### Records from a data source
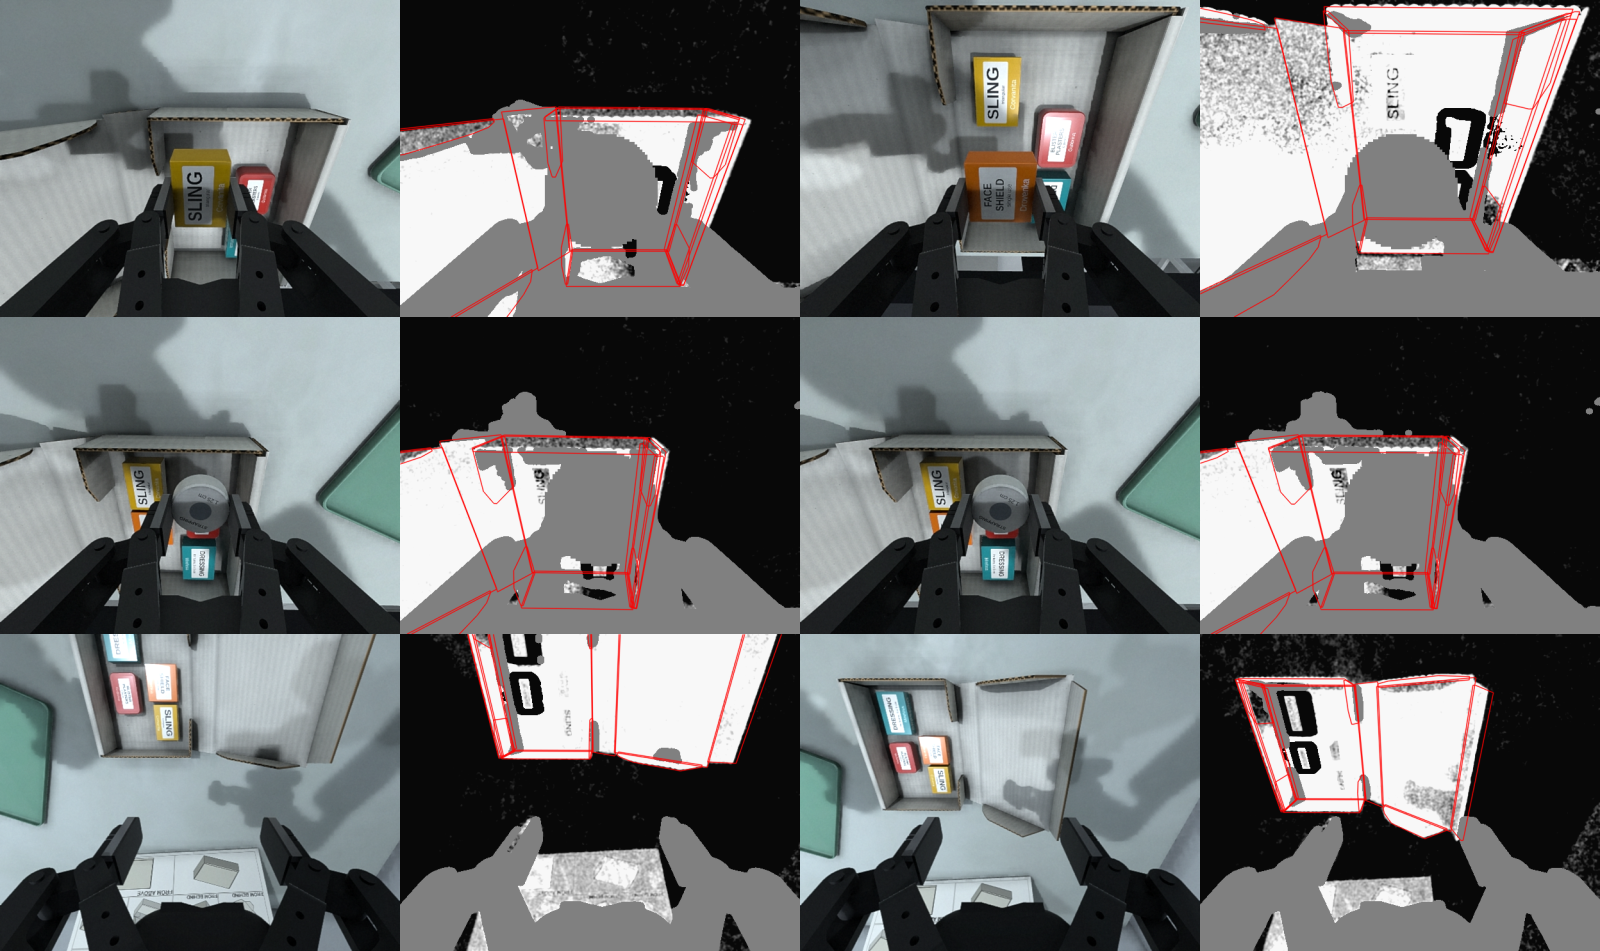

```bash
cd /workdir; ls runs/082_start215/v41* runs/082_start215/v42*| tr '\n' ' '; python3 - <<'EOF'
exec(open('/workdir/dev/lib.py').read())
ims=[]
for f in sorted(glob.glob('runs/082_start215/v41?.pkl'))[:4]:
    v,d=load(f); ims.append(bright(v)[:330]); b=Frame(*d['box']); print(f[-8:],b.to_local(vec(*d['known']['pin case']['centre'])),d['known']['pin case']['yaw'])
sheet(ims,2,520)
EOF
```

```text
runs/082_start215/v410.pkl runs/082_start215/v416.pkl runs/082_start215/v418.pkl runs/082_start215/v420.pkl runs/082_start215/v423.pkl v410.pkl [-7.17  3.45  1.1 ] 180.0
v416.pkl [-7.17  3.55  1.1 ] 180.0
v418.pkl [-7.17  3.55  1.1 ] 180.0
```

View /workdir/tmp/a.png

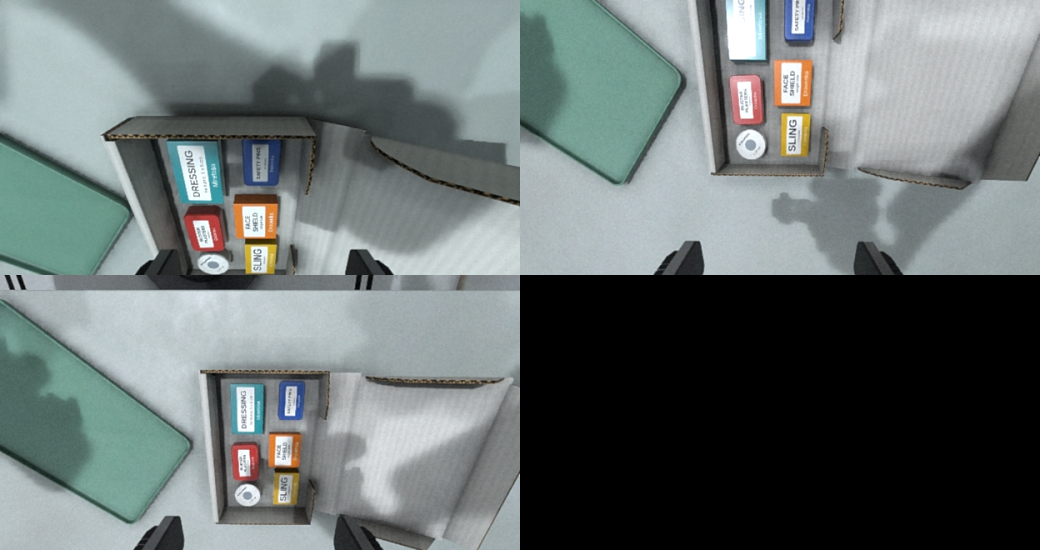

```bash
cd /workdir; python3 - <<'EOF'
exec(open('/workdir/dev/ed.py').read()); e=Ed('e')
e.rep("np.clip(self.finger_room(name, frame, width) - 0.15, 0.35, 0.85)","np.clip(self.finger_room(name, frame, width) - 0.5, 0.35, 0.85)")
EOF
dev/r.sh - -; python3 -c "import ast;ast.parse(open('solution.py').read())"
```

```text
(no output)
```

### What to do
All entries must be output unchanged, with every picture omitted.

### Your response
```bash
cd /workdir; ls runs/082_start215/v41* runs/082_start215/v42*| tr '\n' ' '; python3 - <<'EOF'
exec(open('/workdir/dev/lib.py').read())
ims=[]
for f in sorted(glob.glob('runs/082_start215/v41?.pkl'))[:4]:
    v,d=load(f); ims.append(bright(v)[:330]); b=Frame(*d['box']); print(f[-8:],b.to_local(vec(*d['known']['pin case']['centre'])),d['known']['pin case']['yaw'])
sheet(ims,2,520)
EOF
```

```text
runs/082_start215/v410.pkl runs/082_start215/v416.pkl runs/082_start215/v418.pkl runs/082_start215/v420.pkl runs/082_start215/v423.pkl v410.pkl [-7.17  3.45  1.1 ] 180.0
v416.pkl [-7.17  3.55  1.1 ] 180.0
v418.pkl [-7.17  3.55  1.1 ] 180.0
```

View /workdir/tmp/a.png


```bash
cd /workdir; python3 - <<'EOF'
exec(open('/workdir/dev/ed.py').read()); e=Ed('e')
e.rep("np.clip(self.finger_room(name, frame, width) - 0.15, 0.35, 0.85)","np.clip(self.finger_room(name, frame, width) - 0.5, 0.35, 0.85)")
EOF
dev/r.sh - -; python3 -c "import ast;ast.parse(open('solution.py').read())"
```

```text
(no output)
```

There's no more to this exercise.